Here follows that collection of functions, with comments, and a simple demo at the end:

/* MinHeap:
 * A collection of functions that operate on an array 
 * of [key,...data] elements (nodes).
 */
const MinHeap = { 
    /* siftDown:
     * The node at the given index of the given heap is sifted down in  
     * its subtree until it does not have a child with a lesser value. 
     */
    siftDown(arr, i=0, value=arr[i]) {
        if (i < arr.length) {
            let key = value[0]; // Grab the value to compare with
            while (true) {
                // Choose the child with the least value
                let j = i*2+1;
                if (j+1 < arr.length && arr[j][0] > arr[j+1][0]) j++;
                // If no child has lesser value, then we've found the spot!
                if (j >= arr.length || key <= arr[j][0]) break;
                // Copy the selected child node one level up...
                arr[i] = arr[j];
                // ...and consider the child slot for putting our sifted node
                i = j;
            }
            arr[i] = value; // Place the sifted node at the found spot
        }
    },
    /* heapify:
     * The given array is reordered in-place so that it becomes a valid heap.
     * Elements in the given array must have a [0] property (e.g. arrays). 
     * That [0] value serves as the key to establish the heap order.

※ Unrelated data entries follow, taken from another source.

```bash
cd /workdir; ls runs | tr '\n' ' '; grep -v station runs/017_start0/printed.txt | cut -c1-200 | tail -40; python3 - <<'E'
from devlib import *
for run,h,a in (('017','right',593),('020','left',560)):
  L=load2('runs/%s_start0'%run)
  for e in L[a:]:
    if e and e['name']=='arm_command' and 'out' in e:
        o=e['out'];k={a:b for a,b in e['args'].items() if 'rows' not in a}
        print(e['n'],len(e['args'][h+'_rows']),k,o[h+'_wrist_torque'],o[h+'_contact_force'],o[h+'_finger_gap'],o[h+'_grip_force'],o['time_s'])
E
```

The rest 
     * of such an element is just payload. It also returns the heap.
     */
    heapify(arr) {
        // Establish heap with an incremental, bottom-up process
        for (let i = arr.length>>1; i--; ) this.siftDown(arr, i);
        return arr;
    },
    /* pop:
     * Extracts the root of the given heap, and returns it (the subarray).
     * Returns undefined if the heap is empty
     */
    pop(arr) {
        // Pop the last leaf from the given heap, and exchange it with its root
        return this.exchange(arr, arr.pop()); // Returns the old root
    },
    /* exchange:
     * Replaces the root node of the given heap with the given node, and 
     * returns the previous root. Returns the given node if the heap is empty.
     * This is similar to a call of pop and push, but is more efficient.
     */
    exchange(arr, value) {
        if (!arr.length) return value;
        // Get the root node, so to return it later
        let oldValue = arr[0];
        // Inject the replacing node using the sift-down process
        this.siftDown(arr, 0, value);
        return oldValue;
    },
    /* push:
     * Inserts the given node into the given heap. It returns the heap.
     */
    push(arr, value) {
        let key = value[0],
            // First assume the insertion spot is at the very end (as a leaf)
            i = arr.length,
            j;
        // Then follow the path to the root, moving values down for as long 
        // as they are greater than the value to be inserted
        while ((j = (i-1)>>1) >= 0 && key < arr[j][0]) {
            arr[i] = arr[j];
            i = j;
        }
        // Found the insertion spot
        arr[i] = value;
        return arr;
    }
};

// Simple Demo:

let heap = [];
MinHeap.push(heap, [26, "Helen"]);
MinHeap.push(heap, [15, "Mike"]);
MinHeap.push(heap, [20, "Samantha"]);
MinHeap.push(heap, [21, "Timothy"]);
MinHeap.push(heap, [19, "Patricia"]);

let [age, name] = MinHeap.pop(heap);
console.log(`${name} is the youngest with ${age} years`);
([age, name] = MinHeap.pop(heap));
console.log(`Next is ${name} with ${age} years`);

For a more realistic example, see the implementation of Dijkstra's shortest path algorithm .
Here is the same MinHeap collection, but minified, together with its MaxHeap mirror:

const MinHeap={siftDown(h,i=0,v=h[i]){if(i<h.length){let k=v[0];while(1){let j=i*2+1;if(j+1<h.length&&h[j][0]>h[j+1][0])j++;if(j>=h.length||k<=h[j][0])break;h[i]=h[j];i=j;}h[i]=v}},heapify(h){for(let i=h.length>>1;i--;)this.siftDown(h,i);return h},pop(h){return this.exchange(h,h.pop())},exchange(h,v){if(!h.length)return v;let w=h[0];this.siftDown(h,0,v);return w},push(h,v){let k=v[0],i=h.length,j;while((j=(i-1)>>1)>=0&&k<h[j][0]){h[i]=h[j];i=j}h[i]=v;return h}};
const MaxHeap={siftDown(h,i=0,v=h[i]){if(i<h.length){let k=v[0];while(1){let j=i*2+1;if(j+1<h.length&&h[j][0]<h[j+1][0])j++;if(j>=h.length||k>=h[j][0])break;h[i]=h[j];i=j;}h[i]=v}},heapify(h){for(let i=h.length>>1;i--;)this.siftDown(h,i);return h},pop(h){return this.exchange(h,h.pop())},exchange(h,v){if(!h.length)return v;let w=h[0];this.siftDown(h,0,v);return w},push(h,v){let k=v[0],i=h.length,j;while((j=(i-1)>>1)>=0&&k>h[j][0]){h[i]=h[j];i=j}h[i]=v;return h}};
odopli94

odopli945#

从@gyre的回答中得到了一些灵感,用TypeScript写了一个简约的版本,大约缩小了550字节。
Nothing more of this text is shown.